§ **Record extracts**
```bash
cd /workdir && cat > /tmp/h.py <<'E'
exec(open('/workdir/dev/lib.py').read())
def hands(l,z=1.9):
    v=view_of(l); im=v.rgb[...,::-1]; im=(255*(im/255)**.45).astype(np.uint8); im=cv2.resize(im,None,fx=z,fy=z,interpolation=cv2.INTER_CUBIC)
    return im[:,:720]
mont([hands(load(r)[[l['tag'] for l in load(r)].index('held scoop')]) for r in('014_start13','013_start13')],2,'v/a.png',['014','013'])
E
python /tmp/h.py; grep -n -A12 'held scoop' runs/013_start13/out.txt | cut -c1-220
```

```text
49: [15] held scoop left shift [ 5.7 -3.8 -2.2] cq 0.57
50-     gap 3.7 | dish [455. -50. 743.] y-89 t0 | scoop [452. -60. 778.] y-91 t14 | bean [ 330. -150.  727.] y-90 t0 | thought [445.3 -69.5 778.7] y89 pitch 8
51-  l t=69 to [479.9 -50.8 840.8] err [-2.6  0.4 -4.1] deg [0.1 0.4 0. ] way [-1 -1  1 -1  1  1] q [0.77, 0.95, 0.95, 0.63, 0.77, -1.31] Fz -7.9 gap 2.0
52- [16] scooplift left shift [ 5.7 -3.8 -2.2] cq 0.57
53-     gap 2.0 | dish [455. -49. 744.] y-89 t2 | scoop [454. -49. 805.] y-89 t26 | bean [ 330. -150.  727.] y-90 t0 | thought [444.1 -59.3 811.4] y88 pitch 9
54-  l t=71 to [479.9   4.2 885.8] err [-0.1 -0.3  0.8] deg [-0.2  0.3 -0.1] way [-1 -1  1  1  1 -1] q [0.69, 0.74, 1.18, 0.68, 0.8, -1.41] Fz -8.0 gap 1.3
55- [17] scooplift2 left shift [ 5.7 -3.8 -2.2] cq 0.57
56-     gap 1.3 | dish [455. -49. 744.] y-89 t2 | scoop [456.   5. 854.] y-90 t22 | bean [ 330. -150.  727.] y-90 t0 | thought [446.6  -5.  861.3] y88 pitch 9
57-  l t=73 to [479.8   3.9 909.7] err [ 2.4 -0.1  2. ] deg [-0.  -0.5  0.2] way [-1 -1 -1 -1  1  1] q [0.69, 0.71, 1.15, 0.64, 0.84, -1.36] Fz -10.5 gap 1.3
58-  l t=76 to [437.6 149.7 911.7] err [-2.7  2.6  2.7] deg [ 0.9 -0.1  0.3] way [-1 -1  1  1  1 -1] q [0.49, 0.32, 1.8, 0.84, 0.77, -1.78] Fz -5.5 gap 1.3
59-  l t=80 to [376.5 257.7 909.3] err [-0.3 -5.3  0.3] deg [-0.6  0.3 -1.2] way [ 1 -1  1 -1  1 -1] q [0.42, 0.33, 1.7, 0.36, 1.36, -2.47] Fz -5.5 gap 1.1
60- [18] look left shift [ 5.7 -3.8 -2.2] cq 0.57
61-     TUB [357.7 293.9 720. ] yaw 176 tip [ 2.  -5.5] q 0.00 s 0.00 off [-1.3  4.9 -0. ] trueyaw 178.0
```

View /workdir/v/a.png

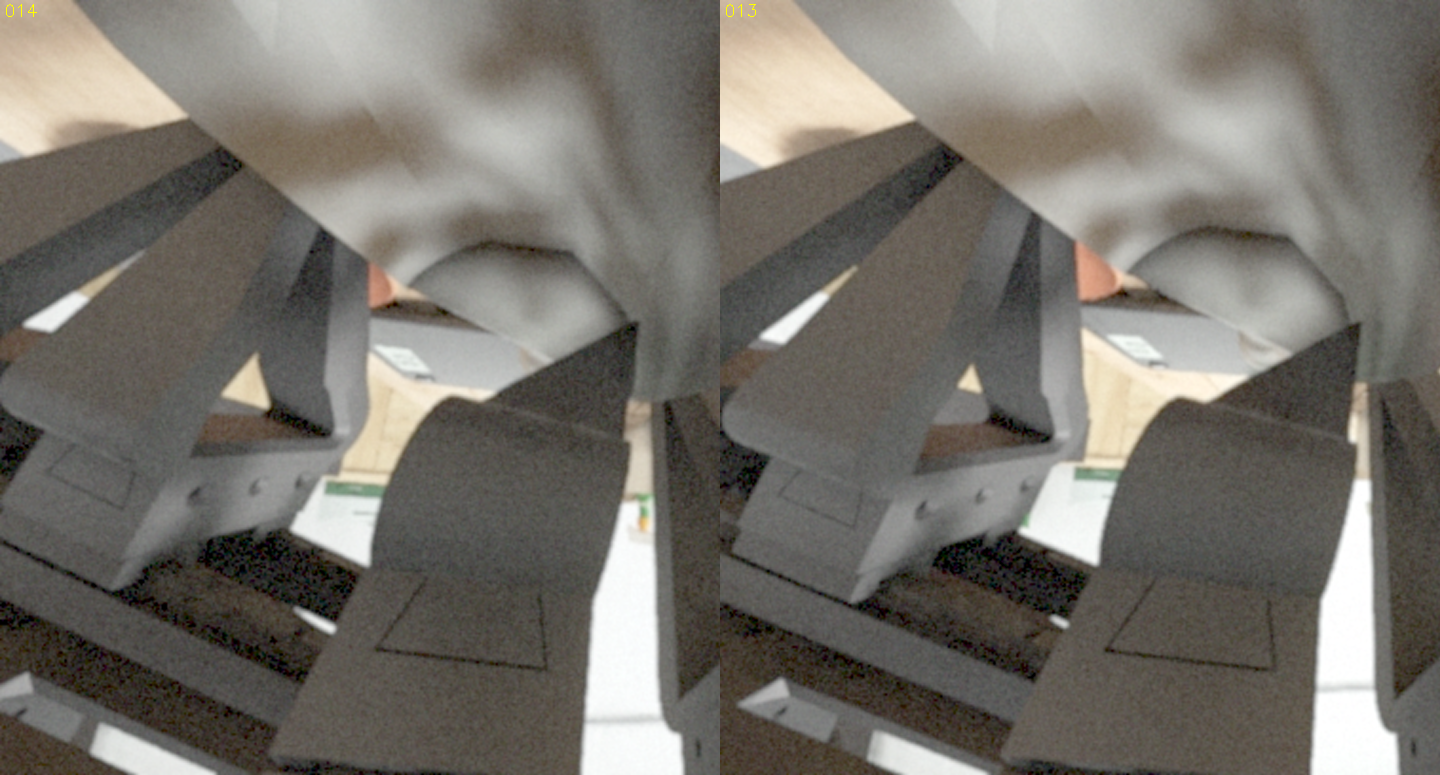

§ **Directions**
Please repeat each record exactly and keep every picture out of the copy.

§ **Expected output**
```bash
cd /workdir && cat > /tmp/h.py <<'E'
exec(open('/workdir/dev/lib.py').read())
def hands(l,z=1.9):
    v=view_of(l); im=v.rgb[...,::-1]; im=(255*(im/255)**.45).astype(np.uint8); im=cv2.resize(im,None,fx=z,fy=z,interpolation=cv2.INTER_CUBIC)
    return im[:,:720]
mont([hands(load(r)[[l['tag'] for l in load(r)].index('held scoop')]) for r in('014_start13','013_start13')],2,'v/a.png',['014','013'])
E
python /tmp/h.py; grep -n -A12 'held scoop' runs/013_start13/out.txt | cut -c1-220
```

```text
49: [15] held scoop left shift [ 5.7 -3.8 -2.2] cq 0.57
50-     gap 3.7 | dish [455. -50. 743.] y-89 t0 | scoop [452. -60. 778.] y-91 t14 | bean [ 330. -150.  727.] y-90 t0 | thought [445.3 -69.5 778.7] y89 pitch 8
51-  l t=69 to [479.9 -50.8 840.8] err [-2.6  0.4 -4.1] deg [0.1 0.4 0. ] way [-1 -1  1 -1  1  1] q [0.77, 0.95, 0.95, 0.63, 0.77, -1.31] Fz -7.9 gap 2.0
52- [16] scooplift left shift [ 5.7 -3.8 -2.2] cq 0.57
53-     gap 2.0 | dish [455. -49. 744.] y-89 t2 | scoop [454. -49. 805.] y-89 t26 | bean [ 330. -150.  727.] y-90 t0 | thought [444.1 -59.3 811.4] y88 pitch 9
54-  l t=71 to [479.9   4.2 885.8] err [-0.1 -0.3  0.8] deg [-0.2  0.3 -0.1] way [-1 -1  1  1  1 -1] q [0.69, 0.74, 1.18, 0.68, 0.8, -1.41] Fz -8.0 gap 1.3
55- [17] scooplift2 left shift [ 5.7 -3.8 -2.2] cq 0.57
56-     gap 1.3 | dish [455. -49. 744.] y-89 t2 | scoop [456.   5. 854.] y-90 t22 | bean [ 330. -150.  727.] y-90 t0 | thought [446.6  -5.  861.3] y88 pitch 9
57-  l t=73 to [479.8   3.9 909.7] err [ 2.4 -0.1  2. ] deg [-0.  -0.5  0.2] way [-1 -1 -1 -1  1  1] q [0.69, 0.71, 1.15, 0.64, 0.84, -1.36] Fz -10.5 gap 1.3
58-  l t=76 to [437.6 149.7 911.7] err [-2.7  2.6  2.7] deg [ 0.9 -0.1  0.3] way [-1 -1  1  1  1 -1] q [0.49, 0.32, 1.8, 0.84, 0.77, -1.78] Fz -5.5 gap 1.3
59-  l t=80 to [376.5 257.7 909.3] err [-0.3 -5.3  0.3] deg [-0.6  0.3 -1.2] way [ 1 -1  1 -1  1 -1] q [0.42, 0.33, 1.7, 0.36, 1.36, -2.47] Fz -5.5 gap 1.1
60- [18] look left shift [ 5.7 -3.8 -2.2] cq 0.57
61-     TUB [357.7 293.9 720. ] yaw 176 tip [ 2.  -5.5] q 0.00 s 0.00 off [-1.3  4.9 -0. ] trueyaw 178.0
```

View /workdir/v/a.png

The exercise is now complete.